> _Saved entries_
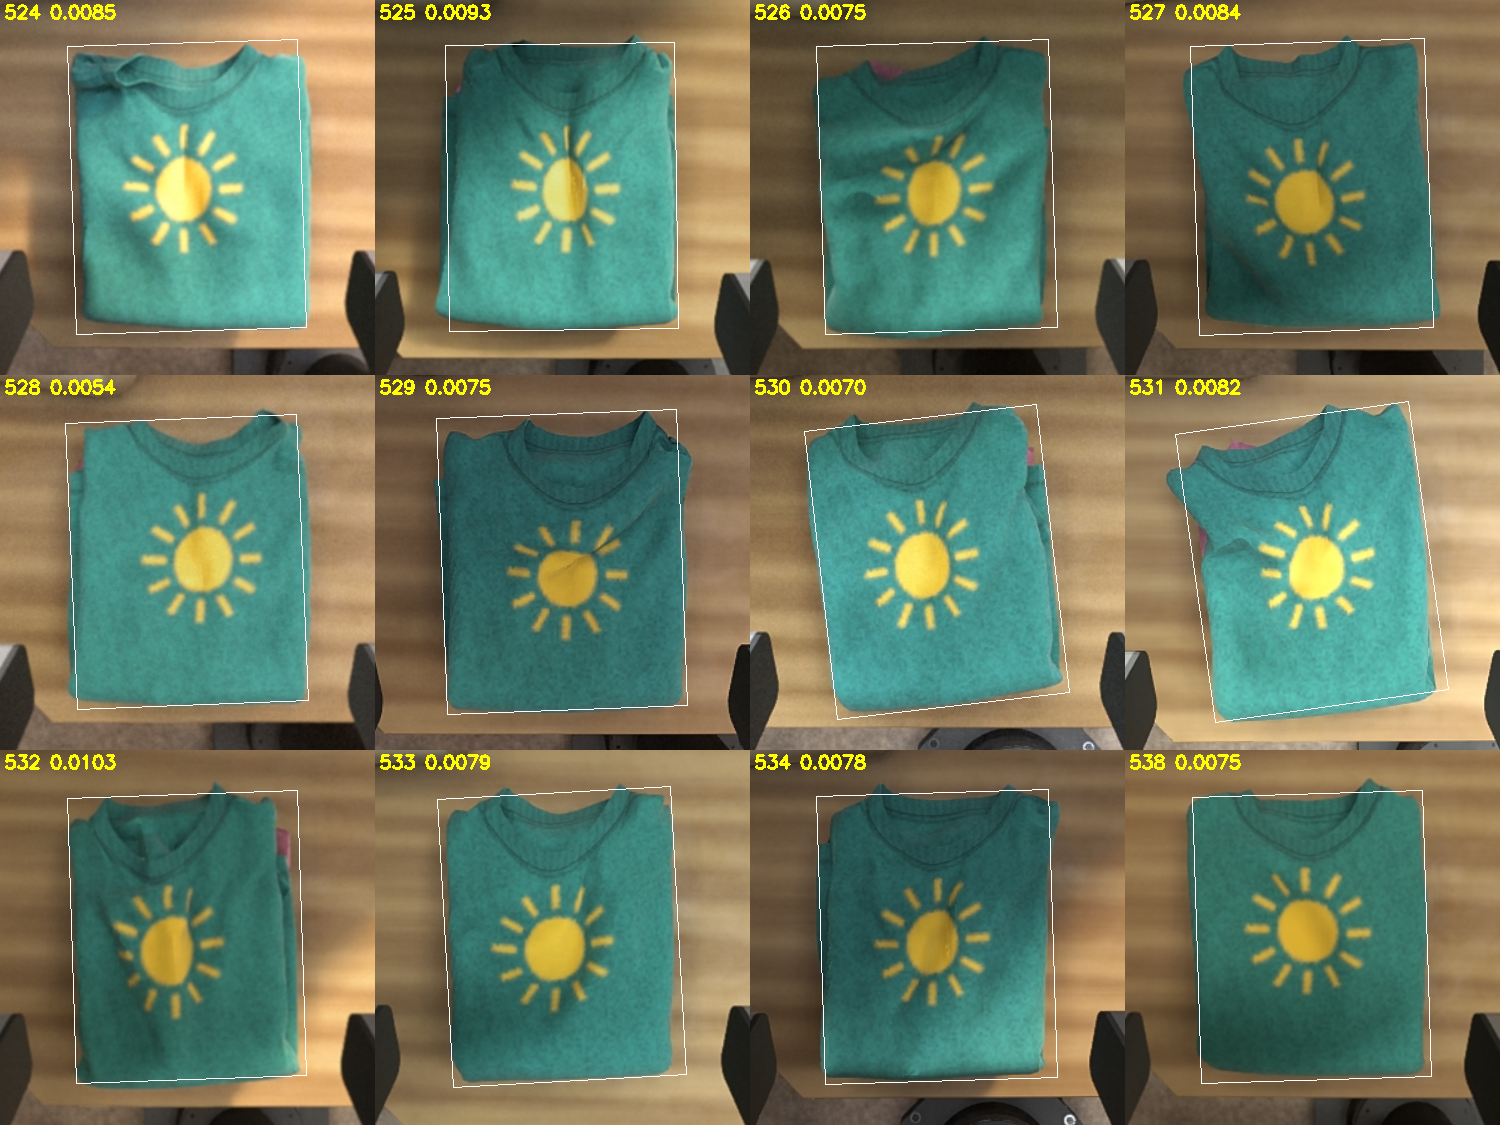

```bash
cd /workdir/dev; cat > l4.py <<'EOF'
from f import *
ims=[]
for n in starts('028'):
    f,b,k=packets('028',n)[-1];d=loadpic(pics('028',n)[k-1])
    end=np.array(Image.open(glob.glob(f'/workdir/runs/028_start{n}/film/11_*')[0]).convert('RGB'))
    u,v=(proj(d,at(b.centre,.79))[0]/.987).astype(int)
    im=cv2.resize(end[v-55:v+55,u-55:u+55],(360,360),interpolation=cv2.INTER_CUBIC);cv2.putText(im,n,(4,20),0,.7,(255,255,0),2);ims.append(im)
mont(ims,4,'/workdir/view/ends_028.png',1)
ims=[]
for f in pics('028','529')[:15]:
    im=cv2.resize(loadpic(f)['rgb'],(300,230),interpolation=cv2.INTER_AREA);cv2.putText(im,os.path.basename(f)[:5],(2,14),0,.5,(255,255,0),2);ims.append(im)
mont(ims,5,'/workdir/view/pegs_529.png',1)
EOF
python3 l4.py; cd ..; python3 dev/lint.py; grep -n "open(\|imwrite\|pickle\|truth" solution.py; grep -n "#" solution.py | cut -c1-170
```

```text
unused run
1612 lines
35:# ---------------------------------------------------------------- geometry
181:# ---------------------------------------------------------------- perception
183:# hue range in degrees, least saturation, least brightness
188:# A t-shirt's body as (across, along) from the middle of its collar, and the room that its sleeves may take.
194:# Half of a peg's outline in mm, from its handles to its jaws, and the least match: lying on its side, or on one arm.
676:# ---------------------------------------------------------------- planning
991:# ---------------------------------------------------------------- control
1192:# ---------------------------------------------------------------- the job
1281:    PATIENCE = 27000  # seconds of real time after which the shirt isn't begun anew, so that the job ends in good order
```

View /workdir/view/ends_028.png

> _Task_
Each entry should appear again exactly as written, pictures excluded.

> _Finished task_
```bash
cd /workdir/dev; cat > l4.py <<'EOF'
from f import *
ims=[]
for n in starts('028'):
    f,b,k=packets('028',n)[-1];d=loadpic(pics('028',n)[k-1])
    end=np.array(Image.open(glob.glob(f'/workdir/runs/028_start{n}/film/11_*')[0]).convert('RGB'))
    u,v=(proj(d,at(b.centre,.79))[0]/.987).astype(int)
    im=cv2.resize(end[v-55:v+55,u-55:u+55],(360,360),interpolation=cv2.INTER_CUBIC);cv2.putText(im,n,(4,20),0,.7,(255,255,0),2);ims.append(im)
mont(ims,4,'/workdir/view/ends_028.png',1)
ims=[]
for f in pics('028','529')[:15]:
    im=cv2.resize(loadpic(f)['rgb'],(300,230),interpolation=cv2.INTER_AREA);cv2.putText(im,os.path.basename(f)[:5],(2,14),0,.5,(255,255,0),2);ims.append(im)
mont(ims,5,'/workdir/view/pegs_529.png',1)
EOF
python3 l4.py; cd ..; python3 dev/lint.py; grep -n "open(\|imwrite\|pickle\|truth" solution.py; grep -n "#" solution.py | cut -c1-170
```

```text
unused run
1612 lines
35:# ---------------------------------------------------------------- geometry
181:# ---------------------------------------------------------------- perception
183:# hue range in degrees, least saturation, least brightness
188:# A t-shirt's body as (across, along) from the middle of its collar, and the room that its sleeves may take.
194:# Half of a peg's outline in mm, from its handles to its jaws, and the least match: lying on its side, or on one arm.
676:# ---------------------------------------------------------------- planning
991:# ---------------------------------------------------------------- control
1192:# ---------------------------------------------------------------- the job
1281:    PATIENCE = 27000  # seconds of real time after which the shirt isn't begun anew, so that the job ends in good order
```

View /workdir/view/ends_028.png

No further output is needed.